Más de seis mil personas participaran de la celebración. Música, color y alegría recorrieron las calles de Guaymallén, el cierre estuvo a cargo de Banda Conmoción.

El carnaval fue la excusa para que miles de espectadores participaran de este festejo popular, que invita a disfrutar de las propuestas artísticas de murgas, batucadas y comparsas. El color, la espuma, el agua, la música y la alegría invadieron las calles y el Le Parc.

La propuesta comenzó con el recorrido de distintas agrupaciones, desde el Predio de la Virgen, por calle Mitre, hasta el Espacio Julio Le Parc, en Guaymallén. Participaron Danza Bolivia, Caporales San Miguel, Virgen de Crucupiño, Academia de Danza Pasión de los Andes, Ballet Ajimata Tusuma, Los Incorregibles Mendoza, Murga Sendero Luminoso y las murgas Ave Fénix, Eclipse, Tumba Carnera, Los Duendes Murgeros, Los Amigos, Los Príncipes, Murga Mi Viejo San Simón, el Ballet Raíces y la Academia de Danza Pasión de los Andes, quienes dieron ritmo y color a la jornada.
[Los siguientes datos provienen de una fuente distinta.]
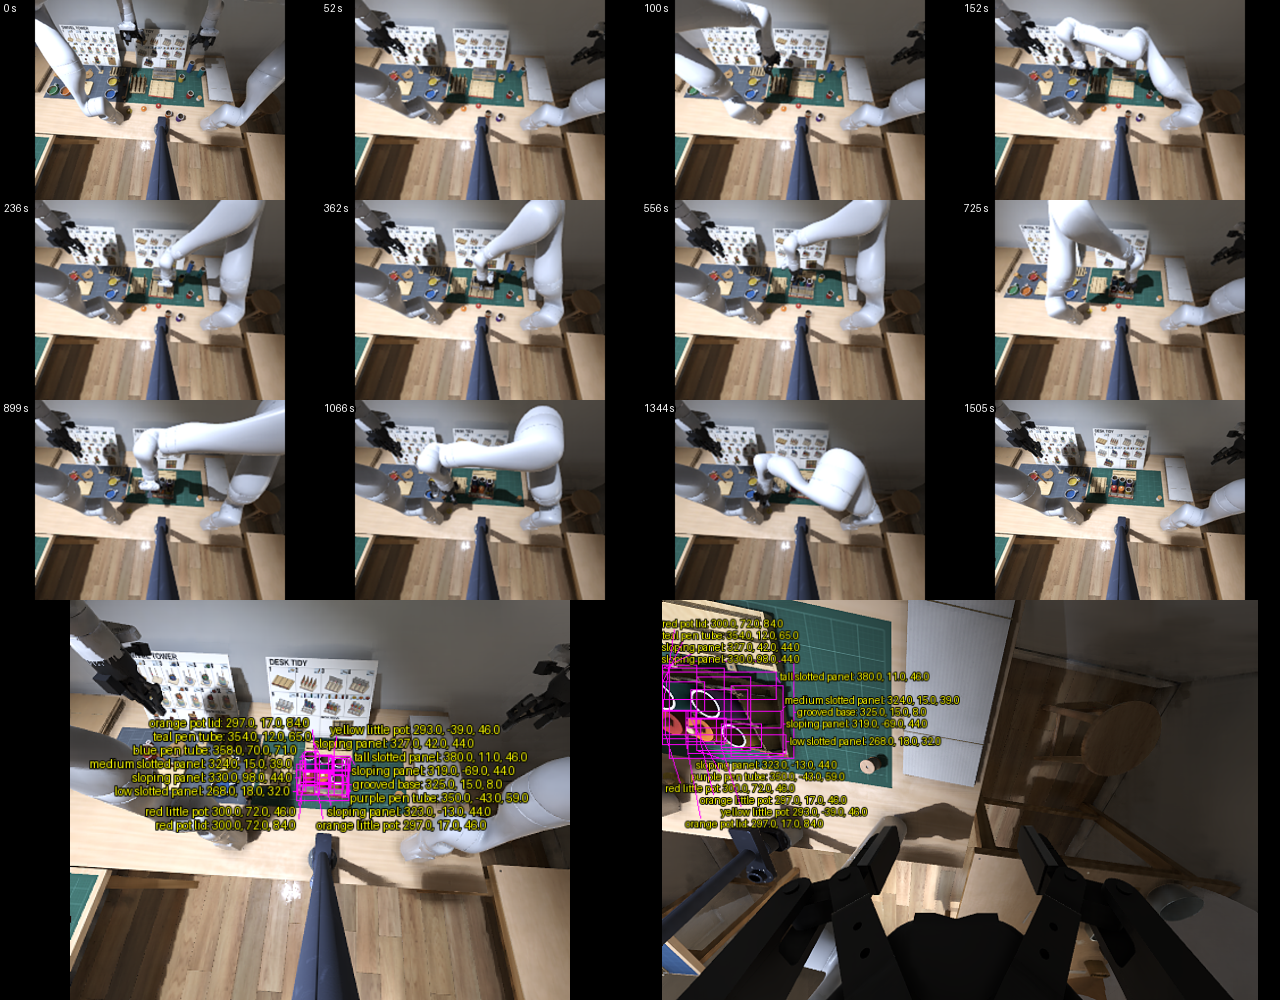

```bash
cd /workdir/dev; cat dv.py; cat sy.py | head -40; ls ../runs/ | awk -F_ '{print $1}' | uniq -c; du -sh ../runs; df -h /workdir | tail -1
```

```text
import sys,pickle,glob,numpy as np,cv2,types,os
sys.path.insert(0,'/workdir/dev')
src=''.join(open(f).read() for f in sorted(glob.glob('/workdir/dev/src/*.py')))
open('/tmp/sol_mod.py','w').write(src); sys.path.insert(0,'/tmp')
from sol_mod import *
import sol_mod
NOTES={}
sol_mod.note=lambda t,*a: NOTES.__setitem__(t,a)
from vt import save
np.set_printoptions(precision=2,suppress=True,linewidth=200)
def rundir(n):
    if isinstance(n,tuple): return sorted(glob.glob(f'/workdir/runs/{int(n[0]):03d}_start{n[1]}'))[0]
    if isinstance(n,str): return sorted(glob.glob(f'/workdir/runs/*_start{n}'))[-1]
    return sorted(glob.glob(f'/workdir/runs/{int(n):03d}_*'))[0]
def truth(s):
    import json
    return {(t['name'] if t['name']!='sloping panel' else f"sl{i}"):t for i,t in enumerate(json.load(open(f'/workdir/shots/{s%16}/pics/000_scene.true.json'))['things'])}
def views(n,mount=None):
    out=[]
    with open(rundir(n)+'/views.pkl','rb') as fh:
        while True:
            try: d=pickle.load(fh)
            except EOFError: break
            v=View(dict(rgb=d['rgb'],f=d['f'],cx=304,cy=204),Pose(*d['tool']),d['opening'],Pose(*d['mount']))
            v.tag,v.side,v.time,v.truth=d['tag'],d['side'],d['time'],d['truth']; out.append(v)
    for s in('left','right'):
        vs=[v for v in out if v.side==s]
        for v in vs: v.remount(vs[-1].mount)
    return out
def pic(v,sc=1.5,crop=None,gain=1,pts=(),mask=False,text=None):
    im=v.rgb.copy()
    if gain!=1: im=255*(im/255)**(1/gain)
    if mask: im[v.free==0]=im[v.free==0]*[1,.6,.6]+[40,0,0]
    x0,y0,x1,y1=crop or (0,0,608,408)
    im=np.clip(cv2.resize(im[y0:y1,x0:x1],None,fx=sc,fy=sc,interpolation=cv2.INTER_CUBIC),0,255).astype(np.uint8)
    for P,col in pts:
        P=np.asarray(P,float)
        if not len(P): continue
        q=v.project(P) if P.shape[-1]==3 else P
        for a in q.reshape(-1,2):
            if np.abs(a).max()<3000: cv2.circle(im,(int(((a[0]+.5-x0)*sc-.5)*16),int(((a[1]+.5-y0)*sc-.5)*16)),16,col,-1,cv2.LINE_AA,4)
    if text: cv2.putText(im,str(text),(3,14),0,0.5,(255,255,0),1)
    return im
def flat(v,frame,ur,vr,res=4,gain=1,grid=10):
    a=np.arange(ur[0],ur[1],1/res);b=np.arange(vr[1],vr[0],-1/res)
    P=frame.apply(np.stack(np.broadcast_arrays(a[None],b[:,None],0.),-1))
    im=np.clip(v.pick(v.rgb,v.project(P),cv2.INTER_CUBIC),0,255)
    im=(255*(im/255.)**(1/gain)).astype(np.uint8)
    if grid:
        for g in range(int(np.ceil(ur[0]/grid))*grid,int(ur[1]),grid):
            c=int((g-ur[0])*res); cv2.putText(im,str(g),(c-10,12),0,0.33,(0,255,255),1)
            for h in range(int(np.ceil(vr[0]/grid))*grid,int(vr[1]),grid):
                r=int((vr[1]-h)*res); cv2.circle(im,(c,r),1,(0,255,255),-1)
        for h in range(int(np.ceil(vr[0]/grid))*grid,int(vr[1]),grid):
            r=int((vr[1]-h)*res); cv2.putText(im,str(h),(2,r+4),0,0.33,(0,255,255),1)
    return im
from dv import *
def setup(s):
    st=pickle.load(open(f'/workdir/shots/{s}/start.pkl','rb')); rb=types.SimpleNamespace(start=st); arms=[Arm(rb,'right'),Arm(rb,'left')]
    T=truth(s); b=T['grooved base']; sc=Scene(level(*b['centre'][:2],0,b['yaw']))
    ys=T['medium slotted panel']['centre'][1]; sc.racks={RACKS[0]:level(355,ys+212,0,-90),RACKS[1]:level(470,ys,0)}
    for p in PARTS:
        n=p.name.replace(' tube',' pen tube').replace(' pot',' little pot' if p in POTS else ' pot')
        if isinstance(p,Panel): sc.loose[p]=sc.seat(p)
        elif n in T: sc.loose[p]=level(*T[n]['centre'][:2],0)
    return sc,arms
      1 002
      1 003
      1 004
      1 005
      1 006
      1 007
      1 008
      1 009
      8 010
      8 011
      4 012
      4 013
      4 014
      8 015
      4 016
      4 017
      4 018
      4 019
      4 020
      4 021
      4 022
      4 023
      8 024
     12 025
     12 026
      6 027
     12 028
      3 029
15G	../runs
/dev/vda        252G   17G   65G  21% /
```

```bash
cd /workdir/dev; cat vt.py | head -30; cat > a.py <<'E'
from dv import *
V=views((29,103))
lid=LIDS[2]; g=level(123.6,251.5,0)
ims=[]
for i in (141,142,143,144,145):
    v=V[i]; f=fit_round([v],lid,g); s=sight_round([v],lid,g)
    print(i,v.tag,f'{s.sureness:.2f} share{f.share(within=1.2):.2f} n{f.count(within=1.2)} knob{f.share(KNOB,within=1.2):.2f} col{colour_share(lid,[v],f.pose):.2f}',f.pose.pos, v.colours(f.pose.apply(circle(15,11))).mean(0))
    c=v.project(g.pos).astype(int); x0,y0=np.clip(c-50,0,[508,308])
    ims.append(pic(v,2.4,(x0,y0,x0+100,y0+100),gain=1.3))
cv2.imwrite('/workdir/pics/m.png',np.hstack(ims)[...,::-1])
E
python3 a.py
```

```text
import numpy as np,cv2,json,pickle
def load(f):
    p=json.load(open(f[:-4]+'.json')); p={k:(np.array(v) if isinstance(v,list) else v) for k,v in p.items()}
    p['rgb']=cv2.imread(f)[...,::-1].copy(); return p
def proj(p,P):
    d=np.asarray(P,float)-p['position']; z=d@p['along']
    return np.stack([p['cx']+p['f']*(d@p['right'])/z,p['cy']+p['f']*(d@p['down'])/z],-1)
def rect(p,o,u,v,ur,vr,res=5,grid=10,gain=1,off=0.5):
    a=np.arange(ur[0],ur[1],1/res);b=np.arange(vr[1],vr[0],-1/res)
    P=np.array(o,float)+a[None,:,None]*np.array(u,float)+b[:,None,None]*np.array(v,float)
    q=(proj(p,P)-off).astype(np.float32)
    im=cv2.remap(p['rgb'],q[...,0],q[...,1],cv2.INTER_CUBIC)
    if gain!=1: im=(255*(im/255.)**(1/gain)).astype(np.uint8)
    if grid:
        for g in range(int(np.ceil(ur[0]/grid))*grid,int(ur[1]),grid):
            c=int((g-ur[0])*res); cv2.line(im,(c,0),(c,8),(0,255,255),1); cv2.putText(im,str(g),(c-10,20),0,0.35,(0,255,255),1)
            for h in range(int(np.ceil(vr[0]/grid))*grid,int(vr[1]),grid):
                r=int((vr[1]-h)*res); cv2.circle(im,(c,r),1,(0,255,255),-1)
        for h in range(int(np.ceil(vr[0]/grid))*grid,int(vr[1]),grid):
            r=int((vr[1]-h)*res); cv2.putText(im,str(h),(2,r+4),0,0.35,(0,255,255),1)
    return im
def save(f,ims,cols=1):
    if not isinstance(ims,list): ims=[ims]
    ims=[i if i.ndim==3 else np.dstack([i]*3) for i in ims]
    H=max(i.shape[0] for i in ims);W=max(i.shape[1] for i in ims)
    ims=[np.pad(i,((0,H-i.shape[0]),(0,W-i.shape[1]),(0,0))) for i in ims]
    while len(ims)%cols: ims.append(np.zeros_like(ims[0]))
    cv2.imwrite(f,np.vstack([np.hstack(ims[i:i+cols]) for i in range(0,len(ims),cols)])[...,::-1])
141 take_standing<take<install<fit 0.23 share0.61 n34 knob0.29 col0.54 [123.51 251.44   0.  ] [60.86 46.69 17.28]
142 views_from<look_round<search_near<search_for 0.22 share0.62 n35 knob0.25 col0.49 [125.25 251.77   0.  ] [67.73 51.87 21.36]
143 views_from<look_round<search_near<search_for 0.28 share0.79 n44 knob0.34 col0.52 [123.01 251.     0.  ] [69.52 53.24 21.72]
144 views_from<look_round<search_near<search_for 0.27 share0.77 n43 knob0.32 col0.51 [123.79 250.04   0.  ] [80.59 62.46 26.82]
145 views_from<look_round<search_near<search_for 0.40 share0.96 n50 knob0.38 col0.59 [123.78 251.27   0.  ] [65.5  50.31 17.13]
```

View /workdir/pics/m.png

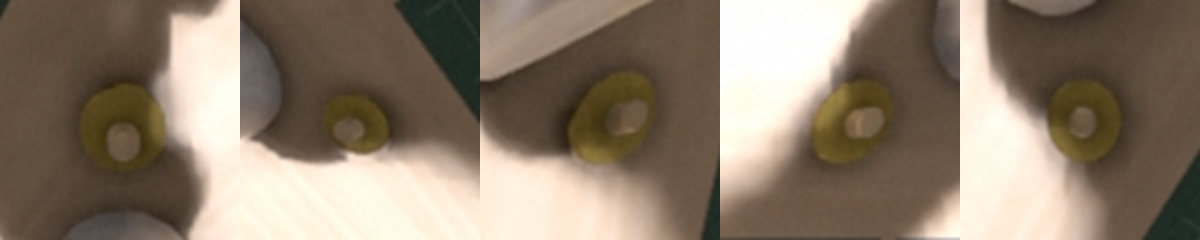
El secretario de Cultura, Diego Gareca, destacó la concurrencia y afirmó que “un año más nos reunimos en el Espacio Cultural Julio Le Parc, que no sólo convoca a los vecinos, sino a personas de distintos barrios y que conjuga, además, distintas expresiones, distintas murgas de estilo mendocina, uruguaya y grupos de sikuris. Nuestra intención es darle apertura al Espacio, con mucha participación. Ayer mismo, tuvimos el gran festejo de la comunidad boliviana, celebrando a su Virgen del Socavón y, hoy, con una multitud de gente acompañando esta propuesta cultural”.

Luego del desfile, la celebración continuó en el escenario central, con el despliegue y la energía de la murga La Caciqueña; Murga La Sigilosa; Banda Ayllu Wuayra (SikuS), Murga La Buena Moza y Puncuyo Batucada.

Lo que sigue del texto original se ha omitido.